Credo che la parola ormai abbia forza solo in ambienti ristretti, nelle élite, mentre l’immagine riesce ad arrivare a tutti, perché è disponibile subito e perché non esiste una educazione all’immagine nelle scuole. Sul come arriva poi c’è molto da dire. Le persone imparano, se imparano, a guardare le immagini (e le fotografie in particolare), guardandole.

È ancora una forma culturalmente clandestina, nessuno ti insegna a scuola che la fotografia è una forma di potere, che scegliere cosa farti vedere è una forma di potere, che la creazione di un archivio fotografico corrisponde allo scarto di molto materiale che non verrà visto.
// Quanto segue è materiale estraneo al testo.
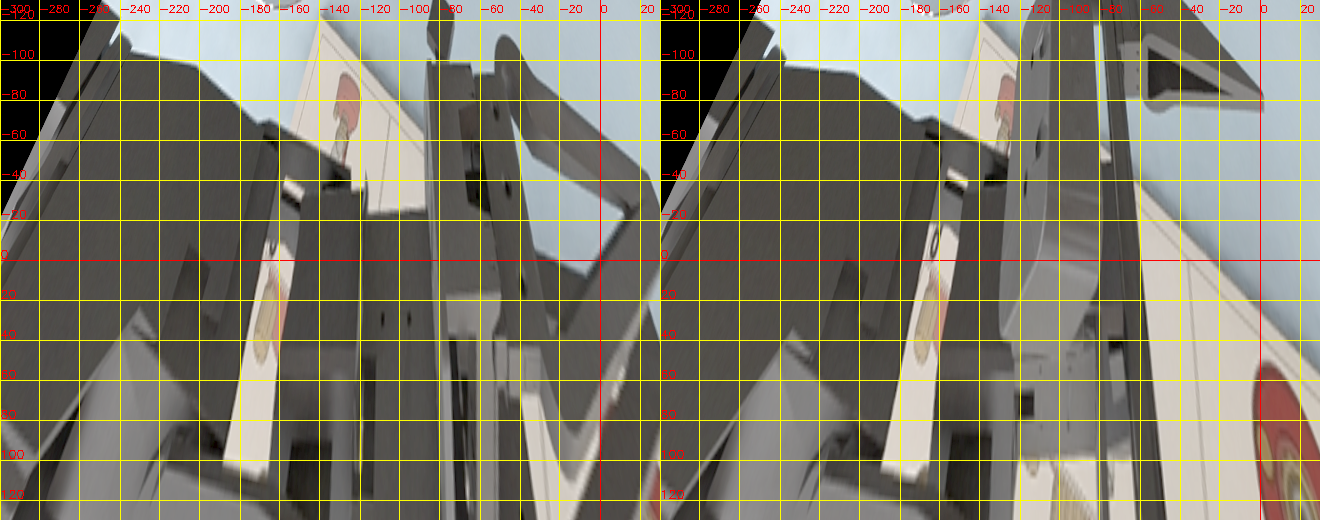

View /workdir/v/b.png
Mentre con la parola questo avviene, chi detiene il discorso è percepito come una persona che detiene il potere, a partire dalla cattedra a scuola per gli insegnanti.
Ecco perché un’educazione all’immagine può portare con sé molti cambiamenti, a partire dal corpo di chi viene fotografato, alla libertà di potersi mostrare, fino a una cultura del rispetto per chi sceglie di mostrarsi.
Quali sono i fotografi o gli artisti a cui ti ispiri? E quelli che segui?
Le foto che faccio nascono principalmente dalle parole, quindi alla base dei miei scatti ci sono pagine di teoria, più che fotografie, quindi tra le ispirazioni non posso non citare studiosi come Didi-Huberman, o come Susan Sontag. Anche se non posso negare d’aver amato molto (ma come tutti, spero) le foto di Ghirri per la composizione, quelle di Brassai per la capacità di saper raccontare un corpo e quelle di molti altri grandi maestri. Devo però ammettere che preferisco il confronto con fotografi meno classici, ma che hanno molta voglia di sperimentare e di guardare in maniera diversa. Penso a Alexander Bronfer, Fontanesi, Martina Matencio, Guen Fiore, e tanti altri.
C’è uno scatto al quale sei particolarmente legato? Raccontacelo.
Se parliamo di foto di grandi fotografi, c’è una foto di Balzac spesso attribuita a Nadar (anche se in realtà era di Louis Auguste-Bisson) che racconta molto bene sia la nascita della fotografia con i suoi fantasmi, sia una storia molto affascinante che è quella che Balzac ha scritto poi all’interno de “Il capolavoro sconosciuto”, un libricino che è stato veramente molto importante sia per la storia dell’arte, sia per la letteratura.
Se invece parliamo di una mia fotografia, forse sceglierei una delle prime che ho realizzato con la consapevolezza che attraverso la fotografia avrei potuto raccontare quel senso di perdita e di fine che ogni cosa porta con sé.
È una foto nata per caso su una spiaggia, ci sono soltanto delle gambe incrociate, c’è stato un momento al di fuori dell’immagine che sarebbe dovuto durare per sempre, come tutti i momenti felici, ma, ovviamente, come è giusto che sia, non è successo. Ma tutto quello che nessuno saprà è necessario immaginarlo.

Amo molto questa foto forse perché spero riesca in quello che le foto dovrebbero saper fare, portare le persone altrove.